= Hans Röthlisberger =

Hans Röthlisberger (1 February 1923 – 10 September 2009) was a Swiss earth scientist and glaciologist best known for his work on glacier hazards and their prevention, glacier geophysics and subglacial hydrology.

== Early life and education ==
Hans (his given name) was born on February 1, 1923, in Langnau, Canton Bern, Switzerland. After completing formal education as a teacher training in Bern he began studies in the earth sciences at ETH Zürich (ETHZ) in 1943, where he earned his diploma in 1947. Röthlisberger then embarked on a PhD on the topic of seismic investigations of molasse rocks, under the guidance of Professor Dr. F. Gassmann at the Geophysical Institute of ETH Zürich. His interest in glaciers was fostered by his mountaineering activities, and while working on his PhD, Hans Röthlisberger participated in scientific expeditions in eastern Greenland (1951; EGIG, Expédition Glaciologique Internationale au Groenland) and on Baffin Island (1950 and 1953), where he performed seismic geophysical experiments on glaciers.

== Further work ==
His work on glaciers led him to be awarded a tenured position in 1954 in the Hydrology Section of the "Versuchsanstalt für Wasserbau und Erdbau"(Laboratory of Hydraulics and Earthworks) (VAWE, ETH Zürich) under the leadership of Prof.Ing. Peter Kasser. From 1957 to 1961, Hans worked as a contract scientist at the US Army Snow, Ice and Permafrost Research Establishment (SIPRE, now known as the US Army Cold Regions Research and Engineering Laboratory, USA CRREL) then in Wilmette, Illinois.

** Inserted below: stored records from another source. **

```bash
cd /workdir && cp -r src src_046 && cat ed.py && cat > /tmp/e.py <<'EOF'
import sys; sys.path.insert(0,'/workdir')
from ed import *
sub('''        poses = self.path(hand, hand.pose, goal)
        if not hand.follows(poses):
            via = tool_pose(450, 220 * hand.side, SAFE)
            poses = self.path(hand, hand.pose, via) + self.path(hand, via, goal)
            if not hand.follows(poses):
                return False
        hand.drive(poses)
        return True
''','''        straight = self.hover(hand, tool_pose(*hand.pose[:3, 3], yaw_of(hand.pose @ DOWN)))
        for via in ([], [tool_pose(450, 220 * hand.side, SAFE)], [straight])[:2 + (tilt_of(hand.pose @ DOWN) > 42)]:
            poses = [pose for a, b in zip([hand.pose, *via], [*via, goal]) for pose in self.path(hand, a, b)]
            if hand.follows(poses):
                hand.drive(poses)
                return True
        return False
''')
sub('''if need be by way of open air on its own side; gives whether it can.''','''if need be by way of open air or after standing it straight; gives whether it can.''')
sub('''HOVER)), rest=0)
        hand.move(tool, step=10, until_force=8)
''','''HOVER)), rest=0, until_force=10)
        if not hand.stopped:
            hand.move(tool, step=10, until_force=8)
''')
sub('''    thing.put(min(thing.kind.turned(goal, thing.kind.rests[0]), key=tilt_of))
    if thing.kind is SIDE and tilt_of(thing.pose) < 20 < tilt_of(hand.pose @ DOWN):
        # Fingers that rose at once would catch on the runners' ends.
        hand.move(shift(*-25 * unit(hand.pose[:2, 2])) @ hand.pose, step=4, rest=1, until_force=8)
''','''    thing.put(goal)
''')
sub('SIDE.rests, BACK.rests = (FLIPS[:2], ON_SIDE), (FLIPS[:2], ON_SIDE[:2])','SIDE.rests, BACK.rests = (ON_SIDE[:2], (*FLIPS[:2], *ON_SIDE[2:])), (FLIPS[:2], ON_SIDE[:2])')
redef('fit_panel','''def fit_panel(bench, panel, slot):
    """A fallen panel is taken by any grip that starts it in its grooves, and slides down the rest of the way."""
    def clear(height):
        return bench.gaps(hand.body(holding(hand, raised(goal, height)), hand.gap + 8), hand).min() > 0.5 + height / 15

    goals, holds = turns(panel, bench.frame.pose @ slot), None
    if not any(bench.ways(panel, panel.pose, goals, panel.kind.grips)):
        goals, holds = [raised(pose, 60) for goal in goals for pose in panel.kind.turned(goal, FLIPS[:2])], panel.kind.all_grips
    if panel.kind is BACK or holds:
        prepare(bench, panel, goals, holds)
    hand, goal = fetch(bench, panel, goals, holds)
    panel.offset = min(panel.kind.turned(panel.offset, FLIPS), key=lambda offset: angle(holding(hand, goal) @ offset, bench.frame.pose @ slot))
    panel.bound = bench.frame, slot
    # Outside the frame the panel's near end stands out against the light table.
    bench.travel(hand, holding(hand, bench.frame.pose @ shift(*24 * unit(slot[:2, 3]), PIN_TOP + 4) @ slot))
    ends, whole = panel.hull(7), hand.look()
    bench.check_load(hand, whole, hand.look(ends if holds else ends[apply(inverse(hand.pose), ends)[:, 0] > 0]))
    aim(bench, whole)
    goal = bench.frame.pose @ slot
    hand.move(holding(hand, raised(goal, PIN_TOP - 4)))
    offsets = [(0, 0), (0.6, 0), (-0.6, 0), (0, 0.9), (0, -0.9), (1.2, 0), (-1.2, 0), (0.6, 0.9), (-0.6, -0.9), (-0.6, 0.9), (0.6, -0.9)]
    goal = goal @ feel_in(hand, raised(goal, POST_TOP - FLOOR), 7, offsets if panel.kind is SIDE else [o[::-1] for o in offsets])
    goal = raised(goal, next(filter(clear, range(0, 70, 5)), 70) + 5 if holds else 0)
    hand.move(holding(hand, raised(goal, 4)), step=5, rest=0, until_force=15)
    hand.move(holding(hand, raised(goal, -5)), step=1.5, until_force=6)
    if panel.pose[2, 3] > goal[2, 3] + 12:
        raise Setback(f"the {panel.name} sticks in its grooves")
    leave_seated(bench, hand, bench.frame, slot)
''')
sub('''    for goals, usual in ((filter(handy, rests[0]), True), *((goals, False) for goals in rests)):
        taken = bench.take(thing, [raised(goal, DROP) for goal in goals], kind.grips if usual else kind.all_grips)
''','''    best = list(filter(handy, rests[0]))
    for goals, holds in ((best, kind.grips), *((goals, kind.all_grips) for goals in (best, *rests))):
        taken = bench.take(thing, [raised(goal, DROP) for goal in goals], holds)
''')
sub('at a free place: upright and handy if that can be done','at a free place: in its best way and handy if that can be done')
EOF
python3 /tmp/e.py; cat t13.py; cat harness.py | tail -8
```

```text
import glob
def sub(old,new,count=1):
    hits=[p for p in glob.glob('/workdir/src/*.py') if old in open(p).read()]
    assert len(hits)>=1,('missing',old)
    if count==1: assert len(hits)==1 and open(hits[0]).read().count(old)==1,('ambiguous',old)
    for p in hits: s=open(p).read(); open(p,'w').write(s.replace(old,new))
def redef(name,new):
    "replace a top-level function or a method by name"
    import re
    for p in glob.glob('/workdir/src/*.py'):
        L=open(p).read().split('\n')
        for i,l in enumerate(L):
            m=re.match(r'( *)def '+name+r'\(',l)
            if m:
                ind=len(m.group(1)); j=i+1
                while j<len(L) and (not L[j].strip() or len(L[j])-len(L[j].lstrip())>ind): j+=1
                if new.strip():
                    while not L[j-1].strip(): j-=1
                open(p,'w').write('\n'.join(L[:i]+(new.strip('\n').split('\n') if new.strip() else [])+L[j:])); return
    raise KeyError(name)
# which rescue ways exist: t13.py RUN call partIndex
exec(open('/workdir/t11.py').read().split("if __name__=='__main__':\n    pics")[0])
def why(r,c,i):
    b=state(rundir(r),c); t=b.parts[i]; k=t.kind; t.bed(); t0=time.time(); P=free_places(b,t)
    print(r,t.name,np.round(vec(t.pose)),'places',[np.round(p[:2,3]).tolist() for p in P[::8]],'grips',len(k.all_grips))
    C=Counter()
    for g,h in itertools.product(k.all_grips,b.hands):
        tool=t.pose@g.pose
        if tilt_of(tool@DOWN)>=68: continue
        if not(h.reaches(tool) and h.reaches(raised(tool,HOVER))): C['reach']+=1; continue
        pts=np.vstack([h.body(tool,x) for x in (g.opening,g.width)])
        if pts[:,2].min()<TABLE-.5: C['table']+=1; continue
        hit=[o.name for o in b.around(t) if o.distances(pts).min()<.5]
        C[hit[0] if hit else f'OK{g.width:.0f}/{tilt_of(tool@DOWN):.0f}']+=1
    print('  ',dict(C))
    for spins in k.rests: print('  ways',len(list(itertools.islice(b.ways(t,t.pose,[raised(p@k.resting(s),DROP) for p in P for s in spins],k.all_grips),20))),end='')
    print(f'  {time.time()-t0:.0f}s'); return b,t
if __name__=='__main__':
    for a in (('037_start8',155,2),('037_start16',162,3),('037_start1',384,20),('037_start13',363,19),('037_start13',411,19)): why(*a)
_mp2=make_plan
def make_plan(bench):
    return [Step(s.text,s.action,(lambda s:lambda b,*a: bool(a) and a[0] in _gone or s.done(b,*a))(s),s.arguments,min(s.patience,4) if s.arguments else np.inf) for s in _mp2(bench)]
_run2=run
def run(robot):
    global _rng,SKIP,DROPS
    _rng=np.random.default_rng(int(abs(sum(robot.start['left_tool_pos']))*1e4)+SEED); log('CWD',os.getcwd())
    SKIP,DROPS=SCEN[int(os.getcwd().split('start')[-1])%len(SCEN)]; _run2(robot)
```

During that time, he participated in scientific expeditions to Thule, West Greenland. From 1961 until his retirement in 1988, "Tschoon" (John), as he came to be known, continued his career at the VAWE, (VAW, after 1970).

Röthlisberger produced two important monographs when at CRREL; one on seismic properties of ice the other on ice and glacier resistivity measurements that remain significant contributions to the properties of ice.

At VAW, under Professor Peter Kasser, Hans Röthlisberger performed pioneering work on risk management and problems related to glacier hazards (e.g., Mattmark/Allalin glacier 1965, Bisgletscher/Randa 1972, and the potential ice dammed lake (GLOF) failure at Grubengletscher above Saas Balen in Kanton Wallis. He also devised quantitative engineering measures of determining the bearing capacity for frozen lakes, specifically the frozen Lake Zürich, or "Seegfrörni" in 1963.

As well as being associated with the annual glaciological reports on Swiss glaciers (now called 'The Swiss Glaciers' ) with Peter Kasser and Markus Aellen, Röthlisberger and Hebert Lang focused on the area of subglacial hydrology as a consequence of the ice-dammed lake work. He made a name with his theory of subglacial channel hydraulics, first described in one of the most frequently cited papers of the Journal of Glaciology now known as "R (for Röthlisberger)-channels. This work also served as his habilitation thesis for his qualification as a "Dozent" at ETH Zürich, a degree awarded in 1972. Röthlisberger's 1972 paper follows Robert Haefeli's work on sliding of the Unteraargletscher and is reviewed in the light of subsequent work by Joseph Walder.

Röthlisberger also produced papers on glacial geomorphology, on glacier erosion and glacier mapping.

In recognition of his scientific work, Hans Röthlisberger was awarded the title of Professor by the Swiss Federal Government in 1984, and the Seligman Crystal from the International Glaciological Society (IGS) in 1992 and was President of the Society from 1984 to 1987. In retirement, Hans Röthlisberger became Professor Emeritus in 1988.